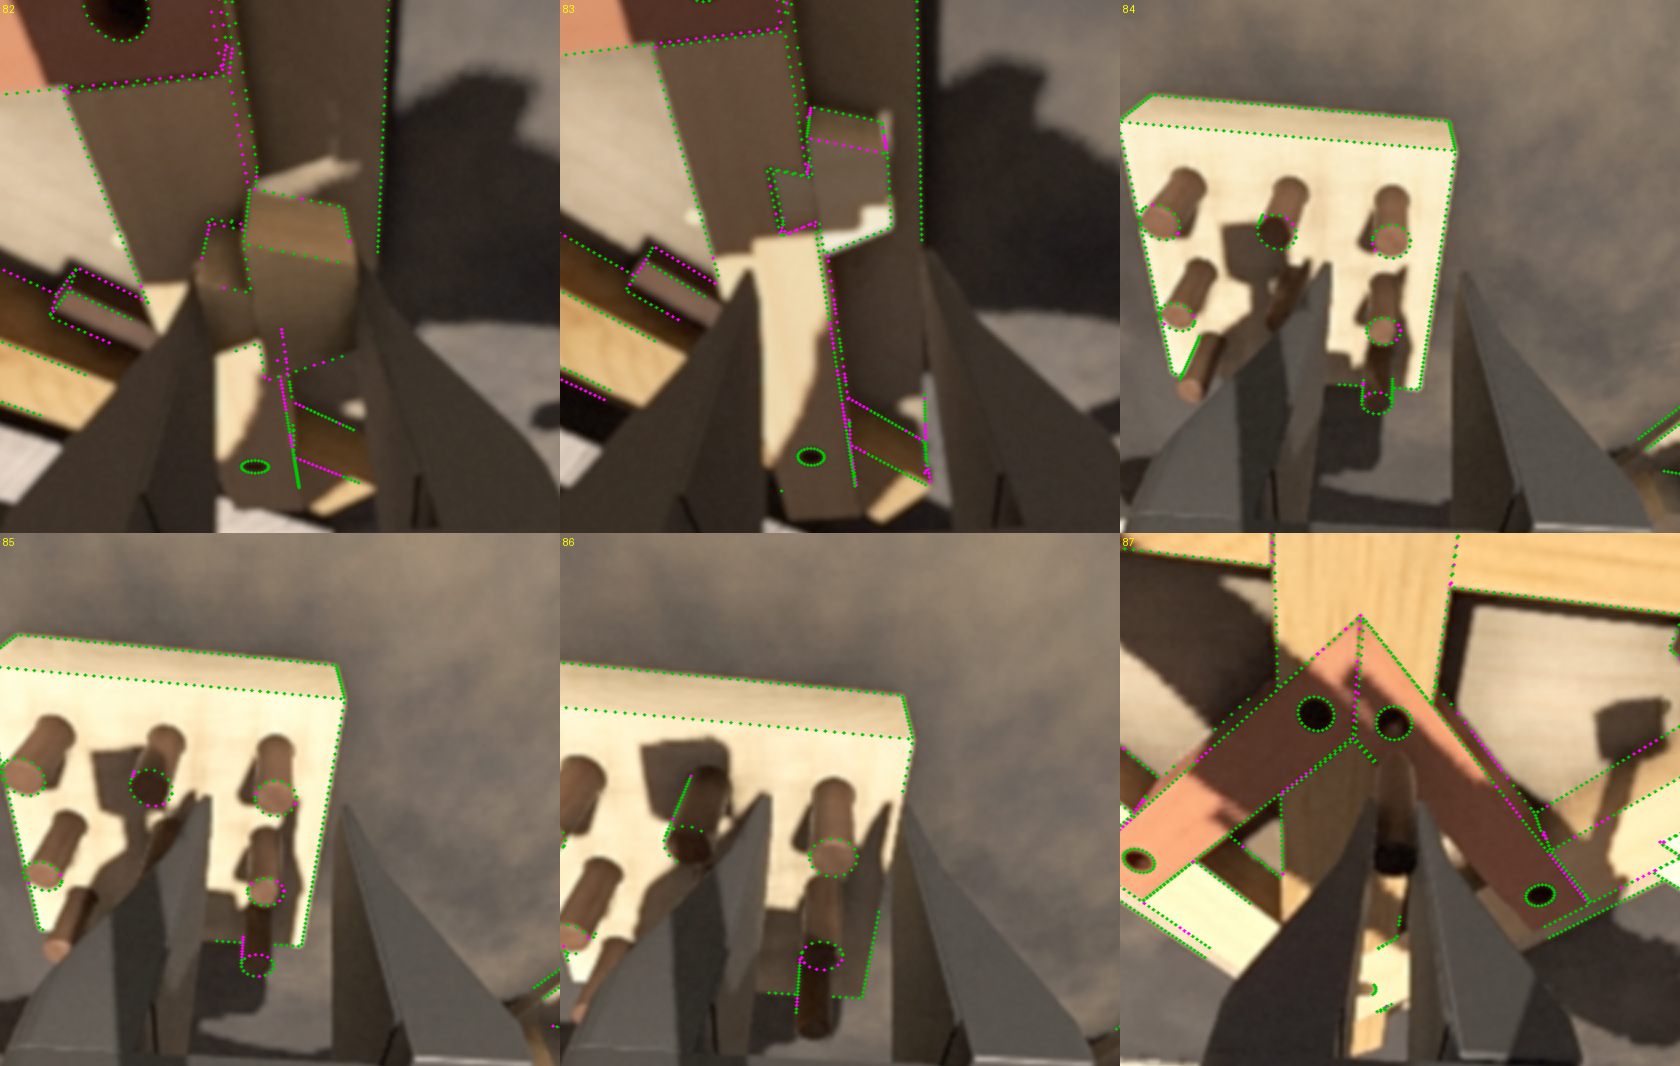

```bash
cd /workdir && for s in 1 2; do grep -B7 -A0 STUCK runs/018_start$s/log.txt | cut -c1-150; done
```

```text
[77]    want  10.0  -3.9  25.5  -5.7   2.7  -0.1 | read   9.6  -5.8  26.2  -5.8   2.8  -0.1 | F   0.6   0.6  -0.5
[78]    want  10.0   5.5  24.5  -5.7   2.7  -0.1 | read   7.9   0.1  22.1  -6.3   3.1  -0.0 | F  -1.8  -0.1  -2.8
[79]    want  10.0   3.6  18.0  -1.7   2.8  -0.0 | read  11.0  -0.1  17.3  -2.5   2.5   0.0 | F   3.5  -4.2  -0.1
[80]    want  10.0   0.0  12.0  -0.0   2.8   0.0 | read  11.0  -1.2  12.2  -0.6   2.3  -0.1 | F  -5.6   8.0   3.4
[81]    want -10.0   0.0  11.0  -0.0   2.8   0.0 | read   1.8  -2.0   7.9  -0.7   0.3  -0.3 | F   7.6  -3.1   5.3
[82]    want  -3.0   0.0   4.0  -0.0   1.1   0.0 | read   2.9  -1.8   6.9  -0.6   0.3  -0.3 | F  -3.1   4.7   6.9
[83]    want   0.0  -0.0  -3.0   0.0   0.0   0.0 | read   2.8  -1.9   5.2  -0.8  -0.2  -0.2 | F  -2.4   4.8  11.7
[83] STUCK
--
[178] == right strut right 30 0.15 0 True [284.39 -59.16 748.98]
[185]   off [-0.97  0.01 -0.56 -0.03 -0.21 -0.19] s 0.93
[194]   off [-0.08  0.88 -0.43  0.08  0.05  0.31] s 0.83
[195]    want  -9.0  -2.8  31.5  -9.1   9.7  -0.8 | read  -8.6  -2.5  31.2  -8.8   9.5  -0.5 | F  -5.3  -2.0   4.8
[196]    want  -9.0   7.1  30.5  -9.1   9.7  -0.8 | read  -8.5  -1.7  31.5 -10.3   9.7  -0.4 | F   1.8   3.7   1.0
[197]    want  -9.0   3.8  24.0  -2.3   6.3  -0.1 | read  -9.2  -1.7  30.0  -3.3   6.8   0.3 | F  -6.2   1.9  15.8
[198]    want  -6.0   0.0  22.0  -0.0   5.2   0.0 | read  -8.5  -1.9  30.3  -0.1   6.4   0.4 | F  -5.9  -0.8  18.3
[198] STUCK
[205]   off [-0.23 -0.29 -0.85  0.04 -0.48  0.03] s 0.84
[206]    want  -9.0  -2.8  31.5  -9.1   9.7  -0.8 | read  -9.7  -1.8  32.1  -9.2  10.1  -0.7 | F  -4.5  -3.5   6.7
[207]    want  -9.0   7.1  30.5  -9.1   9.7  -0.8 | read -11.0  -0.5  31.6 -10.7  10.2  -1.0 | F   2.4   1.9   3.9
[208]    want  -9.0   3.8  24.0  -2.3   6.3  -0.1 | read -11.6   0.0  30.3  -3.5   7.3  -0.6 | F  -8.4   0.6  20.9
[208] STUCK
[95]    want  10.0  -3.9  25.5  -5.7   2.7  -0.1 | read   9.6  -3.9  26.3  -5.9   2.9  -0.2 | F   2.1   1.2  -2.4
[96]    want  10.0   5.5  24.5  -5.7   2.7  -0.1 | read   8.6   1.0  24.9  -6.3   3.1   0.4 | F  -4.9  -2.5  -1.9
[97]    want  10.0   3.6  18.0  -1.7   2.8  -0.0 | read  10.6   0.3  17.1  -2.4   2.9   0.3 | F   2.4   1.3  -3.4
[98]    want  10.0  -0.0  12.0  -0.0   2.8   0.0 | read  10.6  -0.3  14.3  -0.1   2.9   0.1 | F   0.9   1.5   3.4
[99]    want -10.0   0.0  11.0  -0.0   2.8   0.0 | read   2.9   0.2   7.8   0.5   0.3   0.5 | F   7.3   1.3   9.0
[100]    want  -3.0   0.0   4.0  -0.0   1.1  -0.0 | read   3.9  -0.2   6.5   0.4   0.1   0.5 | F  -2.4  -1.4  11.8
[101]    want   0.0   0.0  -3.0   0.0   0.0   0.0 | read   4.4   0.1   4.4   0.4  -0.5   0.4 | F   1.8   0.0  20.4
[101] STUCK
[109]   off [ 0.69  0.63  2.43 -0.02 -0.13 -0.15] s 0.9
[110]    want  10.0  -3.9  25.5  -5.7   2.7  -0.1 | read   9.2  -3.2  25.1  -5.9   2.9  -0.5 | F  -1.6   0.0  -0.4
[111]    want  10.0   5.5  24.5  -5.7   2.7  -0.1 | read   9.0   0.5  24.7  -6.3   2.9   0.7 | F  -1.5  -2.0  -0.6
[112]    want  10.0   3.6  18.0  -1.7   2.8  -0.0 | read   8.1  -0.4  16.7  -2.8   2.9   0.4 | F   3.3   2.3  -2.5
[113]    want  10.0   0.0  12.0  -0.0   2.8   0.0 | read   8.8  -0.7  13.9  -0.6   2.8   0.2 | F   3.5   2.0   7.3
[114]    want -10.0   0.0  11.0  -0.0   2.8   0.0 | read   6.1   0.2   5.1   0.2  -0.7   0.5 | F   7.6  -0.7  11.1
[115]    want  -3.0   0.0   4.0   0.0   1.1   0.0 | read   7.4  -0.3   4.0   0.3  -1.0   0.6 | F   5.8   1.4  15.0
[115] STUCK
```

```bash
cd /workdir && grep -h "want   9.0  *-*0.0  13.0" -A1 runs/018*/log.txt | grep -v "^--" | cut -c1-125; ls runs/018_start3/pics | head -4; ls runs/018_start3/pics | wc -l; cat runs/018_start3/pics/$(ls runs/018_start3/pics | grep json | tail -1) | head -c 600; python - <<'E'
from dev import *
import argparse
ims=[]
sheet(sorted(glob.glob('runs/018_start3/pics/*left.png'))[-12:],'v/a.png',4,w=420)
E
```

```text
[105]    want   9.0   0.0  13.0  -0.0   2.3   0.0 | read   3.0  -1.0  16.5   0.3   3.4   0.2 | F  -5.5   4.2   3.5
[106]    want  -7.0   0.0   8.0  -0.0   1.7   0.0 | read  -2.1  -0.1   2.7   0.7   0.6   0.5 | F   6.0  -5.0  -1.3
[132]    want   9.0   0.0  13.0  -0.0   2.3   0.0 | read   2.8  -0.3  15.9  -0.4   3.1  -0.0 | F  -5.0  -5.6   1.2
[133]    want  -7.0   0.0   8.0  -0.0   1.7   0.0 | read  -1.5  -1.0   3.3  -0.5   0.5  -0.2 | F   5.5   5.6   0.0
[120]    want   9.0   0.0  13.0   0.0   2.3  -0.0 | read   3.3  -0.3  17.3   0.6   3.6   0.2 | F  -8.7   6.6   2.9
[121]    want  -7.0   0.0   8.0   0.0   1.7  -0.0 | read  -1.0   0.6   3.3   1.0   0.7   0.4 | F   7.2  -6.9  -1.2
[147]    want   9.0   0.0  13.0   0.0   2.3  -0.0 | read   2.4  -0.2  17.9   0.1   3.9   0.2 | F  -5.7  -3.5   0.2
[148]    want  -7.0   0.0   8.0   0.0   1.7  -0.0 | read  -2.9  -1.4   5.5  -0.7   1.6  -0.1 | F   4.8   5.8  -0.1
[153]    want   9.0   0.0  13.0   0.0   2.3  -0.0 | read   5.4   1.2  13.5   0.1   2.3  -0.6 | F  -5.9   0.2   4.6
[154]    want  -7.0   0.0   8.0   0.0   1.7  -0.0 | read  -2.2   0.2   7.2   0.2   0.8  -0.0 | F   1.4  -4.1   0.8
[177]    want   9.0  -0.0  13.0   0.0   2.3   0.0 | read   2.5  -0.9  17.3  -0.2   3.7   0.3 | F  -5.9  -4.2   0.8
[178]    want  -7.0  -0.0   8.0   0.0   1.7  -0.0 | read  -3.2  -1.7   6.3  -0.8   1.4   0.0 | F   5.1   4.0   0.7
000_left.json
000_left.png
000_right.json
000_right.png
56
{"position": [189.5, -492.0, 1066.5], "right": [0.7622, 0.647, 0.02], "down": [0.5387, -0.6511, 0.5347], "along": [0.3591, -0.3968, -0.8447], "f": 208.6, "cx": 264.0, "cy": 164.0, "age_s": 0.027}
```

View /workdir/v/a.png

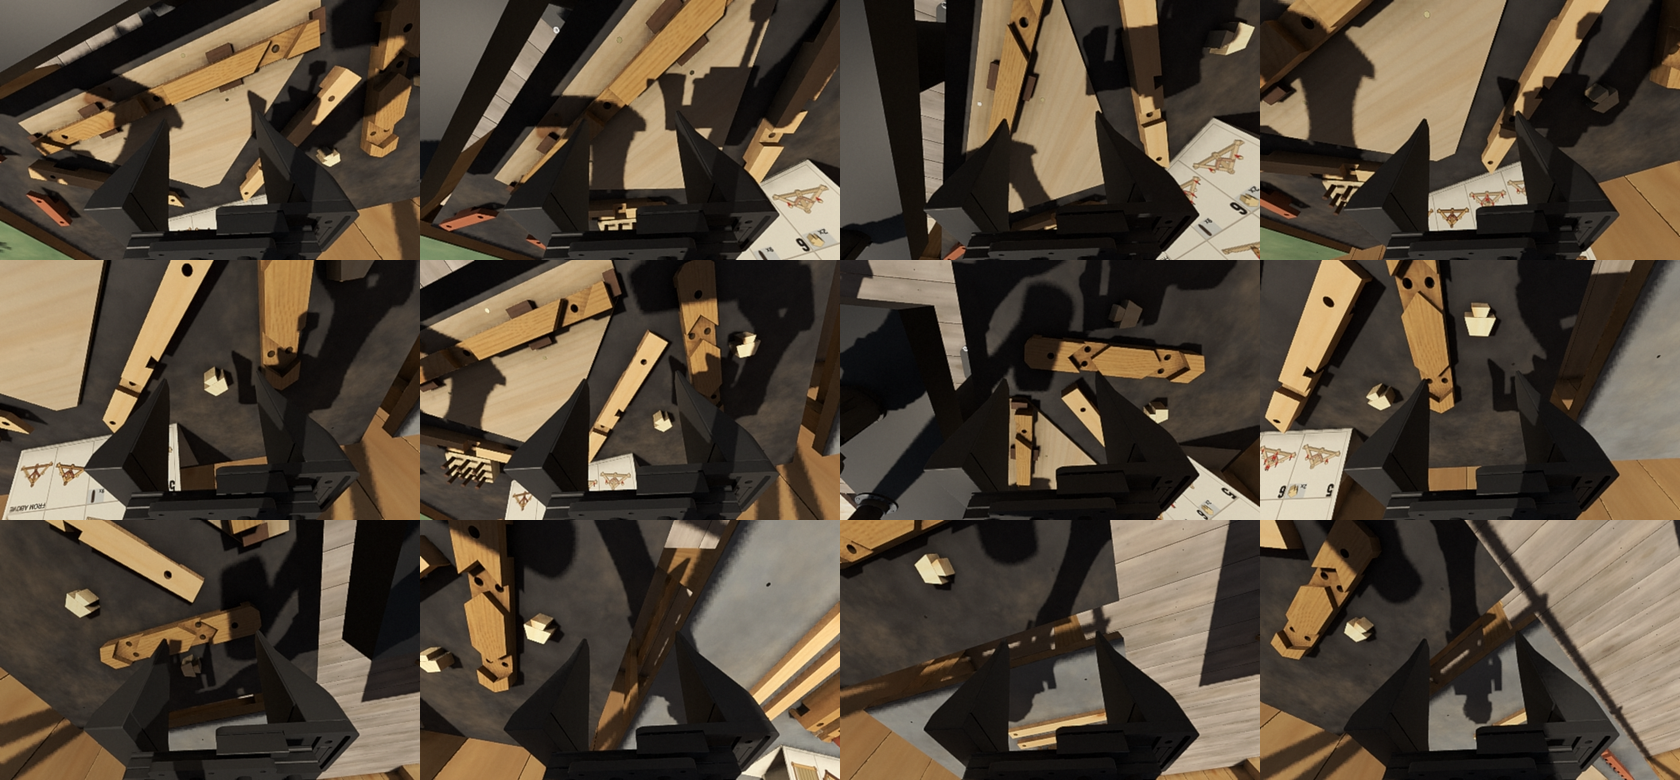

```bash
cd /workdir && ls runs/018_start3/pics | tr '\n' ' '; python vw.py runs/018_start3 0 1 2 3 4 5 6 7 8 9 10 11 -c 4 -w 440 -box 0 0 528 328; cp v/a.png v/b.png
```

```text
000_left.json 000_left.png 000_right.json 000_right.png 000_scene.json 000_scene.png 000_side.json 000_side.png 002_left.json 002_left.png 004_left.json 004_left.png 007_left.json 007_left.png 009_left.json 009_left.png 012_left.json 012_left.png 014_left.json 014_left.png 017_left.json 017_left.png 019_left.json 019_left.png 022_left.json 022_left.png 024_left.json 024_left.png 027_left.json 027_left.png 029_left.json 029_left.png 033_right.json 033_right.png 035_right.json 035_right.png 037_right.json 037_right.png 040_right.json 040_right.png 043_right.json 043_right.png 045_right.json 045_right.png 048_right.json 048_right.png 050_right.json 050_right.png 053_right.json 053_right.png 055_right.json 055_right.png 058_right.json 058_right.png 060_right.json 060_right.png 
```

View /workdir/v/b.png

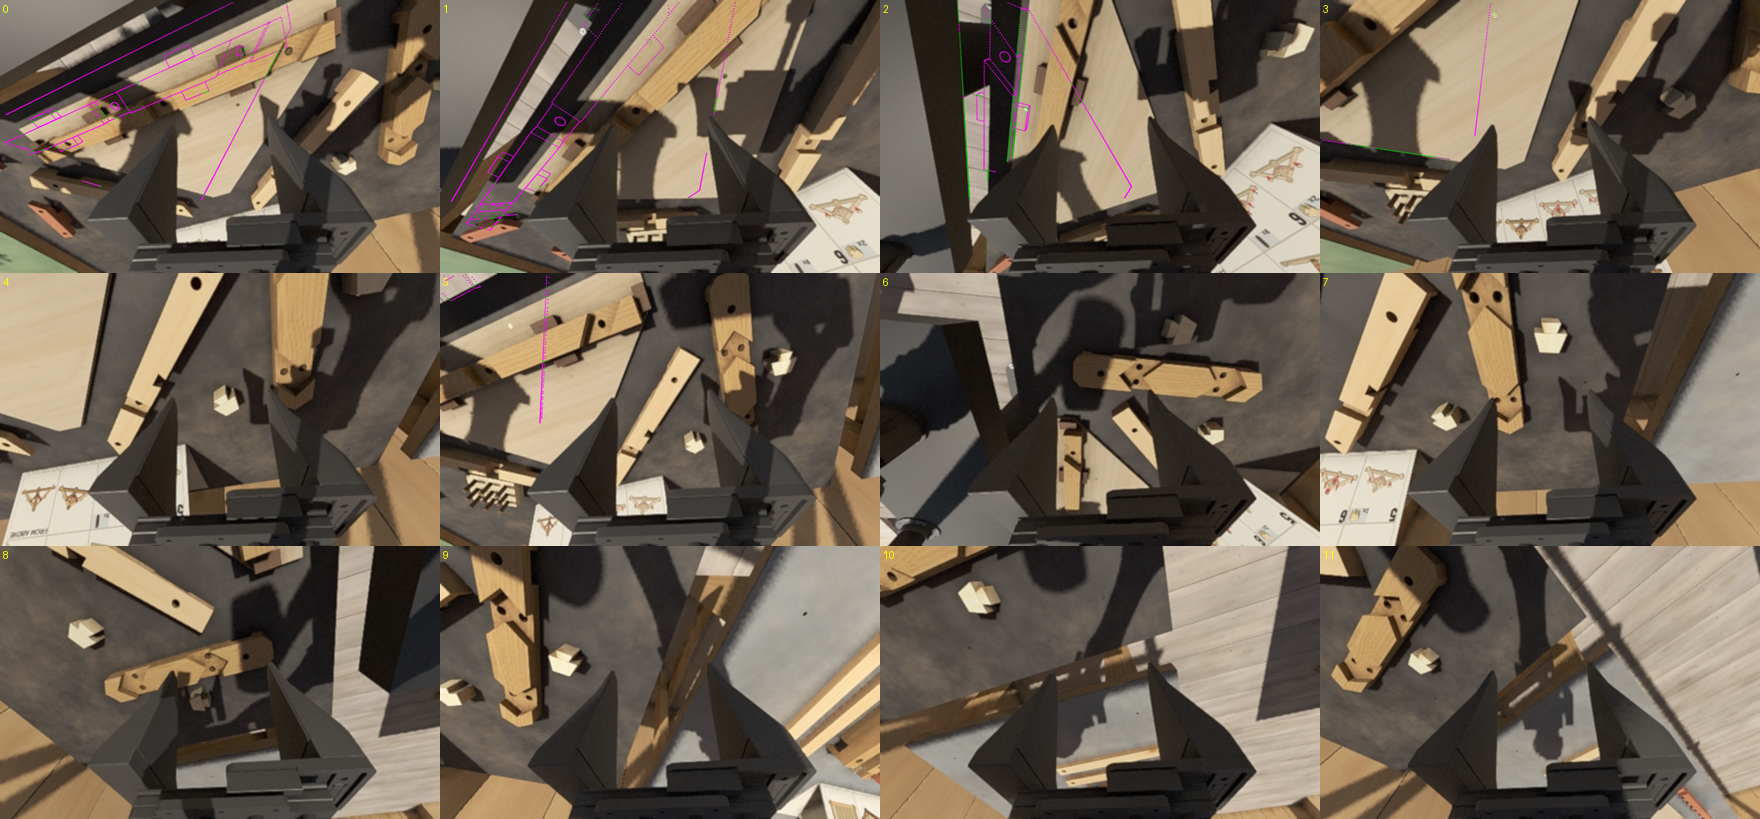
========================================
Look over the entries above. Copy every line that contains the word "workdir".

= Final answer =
cd /workdir && for s in 1 2; do grep -B7 -A0 STUCK runs/018_start$s/log.txt | cut -c1-150; done
cd /workdir && grep -h "want   9.0  *-*0.0  13.0" -A1 runs/018*/log.txt | grep -v "^--" | cut -c1-125; ls runs/018_start3/pics | head -4; ls runs/018_start3/pics | wc -l; cat runs/018_start3/pics/$(ls runs/018_start3/pics | grep json | tail -1) | head -c 600; python - <<'E'
View /workdir/v/a.png
cd /workdir && ls runs/018_start3/pics | tr '\n' ' '; python vw.py runs/018_start3 0 1 2 3 4 5 6 7 8 9 10 11 -c 4 -w 440 -box 0 0 528 328; cp v/a.png v/b.png
View /workdir/v/b.png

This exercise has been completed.